Croissance mondiale 2026 : 2,5 %, le plus bas depuis le Covid

La Banque mondiale a publié ses nouvelles prévisions le 11 juin 2026 : la croissance mondiale est attendue à 2,5 % cette année. C’est le chiffre le plus bas depuis la pandémie de Covid-19. En janvier, l’institution tablait encore sur 2,6 %. Ce dixième de point peut sembler anecdotique, mais la direction du signal, elle, est claire.

Pour toi en tant qu’investisseur, un ralentissement de la croissance mondiale n’est pas une abstraction macroéconomique. C’est ce qui pèse sur les résultats des entreprises cotées, oriente les décisions des banques centrales et, in fine, influence la valeur de ton portefeuille.

Pourquoi la croissance mondiale ralentit en 2026

Selon Capital.fr, la Banque mondiale identifie plusieurs facteurs convergents derrière ce ralentissement.

Les tensions au Moyen-Orient sont le premier moteur du problème. Elles font monter le coût des matières premières : pétrole, gaz, plastiques, engrais. Les pays de la région sont les principaux exportateurs, et le conflit perturbe directement les chaînes d’approvisionnement mondiales.

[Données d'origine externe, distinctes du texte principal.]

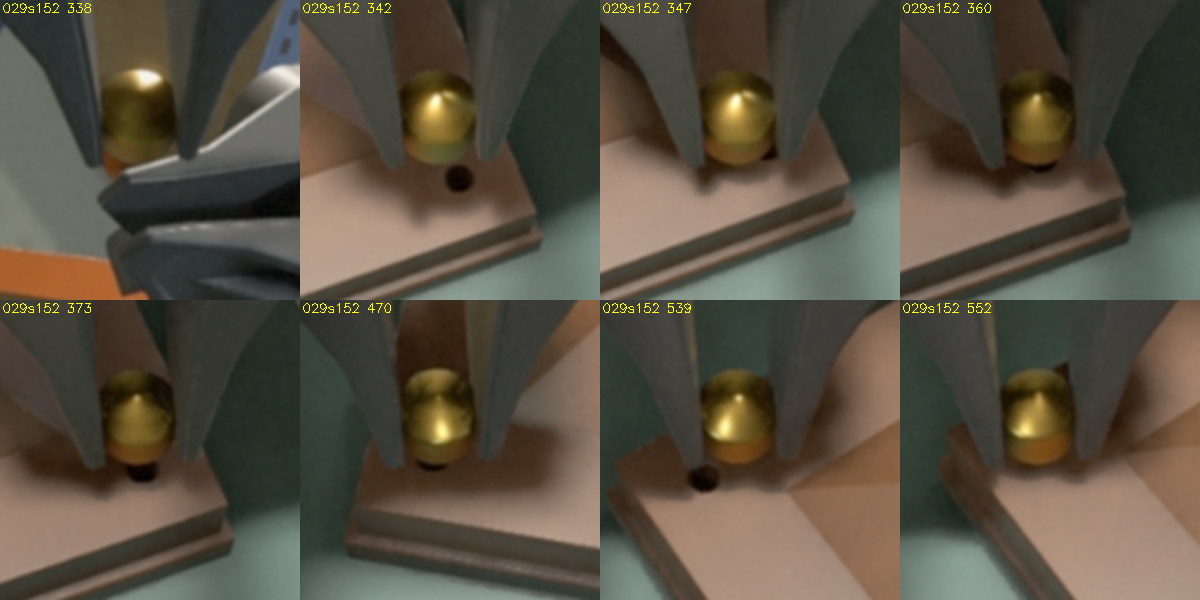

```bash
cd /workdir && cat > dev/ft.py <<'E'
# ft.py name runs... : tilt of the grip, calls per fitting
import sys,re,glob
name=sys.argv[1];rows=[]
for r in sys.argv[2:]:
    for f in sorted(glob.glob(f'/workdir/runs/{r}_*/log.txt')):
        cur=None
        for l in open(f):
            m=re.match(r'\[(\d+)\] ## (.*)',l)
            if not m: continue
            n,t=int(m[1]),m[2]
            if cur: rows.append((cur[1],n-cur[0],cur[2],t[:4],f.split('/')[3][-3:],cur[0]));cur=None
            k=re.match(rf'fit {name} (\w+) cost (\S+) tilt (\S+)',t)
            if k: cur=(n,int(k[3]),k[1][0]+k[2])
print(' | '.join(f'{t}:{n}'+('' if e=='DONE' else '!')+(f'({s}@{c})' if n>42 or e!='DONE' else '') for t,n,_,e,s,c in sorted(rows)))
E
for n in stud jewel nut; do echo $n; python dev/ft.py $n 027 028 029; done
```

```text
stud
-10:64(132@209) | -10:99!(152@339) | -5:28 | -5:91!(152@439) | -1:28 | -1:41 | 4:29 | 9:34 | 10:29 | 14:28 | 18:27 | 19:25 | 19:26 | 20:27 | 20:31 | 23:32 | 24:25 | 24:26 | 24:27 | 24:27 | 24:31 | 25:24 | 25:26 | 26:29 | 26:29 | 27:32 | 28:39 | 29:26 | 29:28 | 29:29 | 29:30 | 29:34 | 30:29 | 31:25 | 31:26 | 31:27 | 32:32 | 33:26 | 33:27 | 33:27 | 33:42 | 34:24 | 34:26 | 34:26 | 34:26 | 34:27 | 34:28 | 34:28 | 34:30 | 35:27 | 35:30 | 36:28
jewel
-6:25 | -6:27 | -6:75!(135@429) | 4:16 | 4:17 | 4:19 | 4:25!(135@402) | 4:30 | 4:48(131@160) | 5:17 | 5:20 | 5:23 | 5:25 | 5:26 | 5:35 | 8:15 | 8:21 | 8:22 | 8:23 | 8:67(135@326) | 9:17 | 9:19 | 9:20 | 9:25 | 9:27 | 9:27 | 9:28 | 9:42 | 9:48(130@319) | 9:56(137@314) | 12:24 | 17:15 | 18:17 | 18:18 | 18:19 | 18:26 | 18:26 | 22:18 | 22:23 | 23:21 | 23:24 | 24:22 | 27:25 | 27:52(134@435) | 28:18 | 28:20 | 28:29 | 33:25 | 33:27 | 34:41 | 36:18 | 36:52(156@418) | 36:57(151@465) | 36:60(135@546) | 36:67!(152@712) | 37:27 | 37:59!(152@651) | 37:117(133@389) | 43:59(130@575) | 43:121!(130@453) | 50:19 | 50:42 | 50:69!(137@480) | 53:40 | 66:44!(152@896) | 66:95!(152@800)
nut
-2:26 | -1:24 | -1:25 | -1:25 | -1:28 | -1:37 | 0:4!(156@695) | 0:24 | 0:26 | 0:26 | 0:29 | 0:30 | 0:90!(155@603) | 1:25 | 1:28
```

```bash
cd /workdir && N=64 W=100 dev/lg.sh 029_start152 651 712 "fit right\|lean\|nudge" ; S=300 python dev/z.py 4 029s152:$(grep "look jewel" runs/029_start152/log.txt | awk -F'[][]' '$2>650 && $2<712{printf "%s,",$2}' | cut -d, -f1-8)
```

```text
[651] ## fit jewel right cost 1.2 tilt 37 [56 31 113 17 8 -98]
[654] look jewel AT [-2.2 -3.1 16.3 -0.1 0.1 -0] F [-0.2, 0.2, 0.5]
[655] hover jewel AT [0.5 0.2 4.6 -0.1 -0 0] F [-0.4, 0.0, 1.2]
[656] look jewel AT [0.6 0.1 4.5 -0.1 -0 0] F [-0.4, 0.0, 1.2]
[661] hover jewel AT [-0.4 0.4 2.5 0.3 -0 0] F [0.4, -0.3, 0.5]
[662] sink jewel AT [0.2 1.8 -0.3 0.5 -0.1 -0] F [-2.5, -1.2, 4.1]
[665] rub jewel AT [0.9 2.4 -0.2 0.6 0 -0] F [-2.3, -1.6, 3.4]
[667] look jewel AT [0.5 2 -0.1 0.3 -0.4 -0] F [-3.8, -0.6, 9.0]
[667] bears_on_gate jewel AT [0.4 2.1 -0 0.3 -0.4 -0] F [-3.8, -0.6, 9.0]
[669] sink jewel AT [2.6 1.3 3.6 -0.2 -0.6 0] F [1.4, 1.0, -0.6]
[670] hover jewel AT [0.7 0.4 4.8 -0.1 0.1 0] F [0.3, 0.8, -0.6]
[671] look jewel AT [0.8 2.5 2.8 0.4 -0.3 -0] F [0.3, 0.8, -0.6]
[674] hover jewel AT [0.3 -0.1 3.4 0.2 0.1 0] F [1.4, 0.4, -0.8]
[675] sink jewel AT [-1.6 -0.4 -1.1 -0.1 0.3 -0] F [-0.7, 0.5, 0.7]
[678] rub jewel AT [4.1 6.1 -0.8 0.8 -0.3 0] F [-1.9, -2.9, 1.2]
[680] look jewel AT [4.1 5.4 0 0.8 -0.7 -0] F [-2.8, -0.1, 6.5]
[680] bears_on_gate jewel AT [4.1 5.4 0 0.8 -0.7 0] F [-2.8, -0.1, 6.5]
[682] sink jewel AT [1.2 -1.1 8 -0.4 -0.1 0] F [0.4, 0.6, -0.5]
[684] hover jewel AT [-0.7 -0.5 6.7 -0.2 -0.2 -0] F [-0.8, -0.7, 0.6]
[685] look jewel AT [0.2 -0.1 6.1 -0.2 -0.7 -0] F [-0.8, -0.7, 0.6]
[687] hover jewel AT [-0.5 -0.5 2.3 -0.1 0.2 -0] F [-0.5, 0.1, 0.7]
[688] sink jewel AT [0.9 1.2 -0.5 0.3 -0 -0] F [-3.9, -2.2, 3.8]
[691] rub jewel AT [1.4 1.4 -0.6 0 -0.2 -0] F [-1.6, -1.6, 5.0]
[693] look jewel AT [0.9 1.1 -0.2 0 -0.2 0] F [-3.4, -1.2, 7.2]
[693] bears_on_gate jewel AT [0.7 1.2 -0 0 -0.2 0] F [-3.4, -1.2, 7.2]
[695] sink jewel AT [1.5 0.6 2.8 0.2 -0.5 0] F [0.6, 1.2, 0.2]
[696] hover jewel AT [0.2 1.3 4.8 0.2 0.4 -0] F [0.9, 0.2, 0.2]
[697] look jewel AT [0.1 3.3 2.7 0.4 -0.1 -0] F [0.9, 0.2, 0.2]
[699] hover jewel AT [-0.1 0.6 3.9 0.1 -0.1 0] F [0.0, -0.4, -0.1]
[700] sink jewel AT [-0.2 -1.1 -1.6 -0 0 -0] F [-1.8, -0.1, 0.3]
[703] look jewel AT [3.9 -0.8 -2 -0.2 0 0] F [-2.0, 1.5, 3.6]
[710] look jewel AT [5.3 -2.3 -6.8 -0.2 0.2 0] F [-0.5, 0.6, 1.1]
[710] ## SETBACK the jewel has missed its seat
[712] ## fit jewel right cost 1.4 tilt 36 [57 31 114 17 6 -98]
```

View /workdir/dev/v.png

Dans le scénario le plus pessimiste, si les tensions persistent, la croissance mondiale pourrait tomber à 1,3 %. Ce n’est pas le scénario central, mais c’est celui que la Banque mondiale juge suffisamment crédible pour le chiffrer.

L’inflation reste tenace. La Banque mondiale anticipe une inflation mondiale à 4 % en 2026. Si le prix du pétrole atteignait 115 dollars le baril, elle pourrait dépasser 4,4 %, avec des répercussions directes sur les marchés financiers.

Les taux d’intérêt élevés jouent aussi un rôle. La BCE a relevé ses taux directeurs d’un quart de point début juin, une première depuis trois ans. En mai, l’inflation dans la zone euro atteignait 3,2 %. Indermit Gill, économiste en chef de la Banque mondiale, résume bien la situation : « L’économie mondiale est beaucoup moins résiliente aujourd’hui qu’elle ne l’était en 2008, et même qu’en 2018. »

Plus des deux tiers des pays du monde seraient touchés par un ralentissement par rapport aux estimations précédentes. Ce n’est pas un problème localisé.

Les grandes zones géographiques dans le détail

Les chiffres par région donnent une image contrastée :

  • Zone euro : croissance attendue à 0,8 % en 2026, contre 1,4 % en 2025. C’est le ralentissement le plus marqué parmi les grandes économies développées.
  • États-Unis : stabilisation autour de 2,2 %, mais avec un risque de décélération si les pressions inflationnistes persistent.
  • Chine : après 5 % de croissance en 2025, le PIB devrait progresser de 4,2 % cette année. Le ralentissement structurel du marché immobilier chinois continue de peser.
  • Moyen-Orient et Afrique du Nord : des baisses sont aussi anticipées dans ces régions, paradoxalement exposées malgré leur rôle d’exportateurs d’énergie.
  • Inde : grande gagnante du classement avec 6,6 % de croissance prévue, contre 7 % en 2025. L’Inde reste la grande économie à la croissance la plus rapide au monde.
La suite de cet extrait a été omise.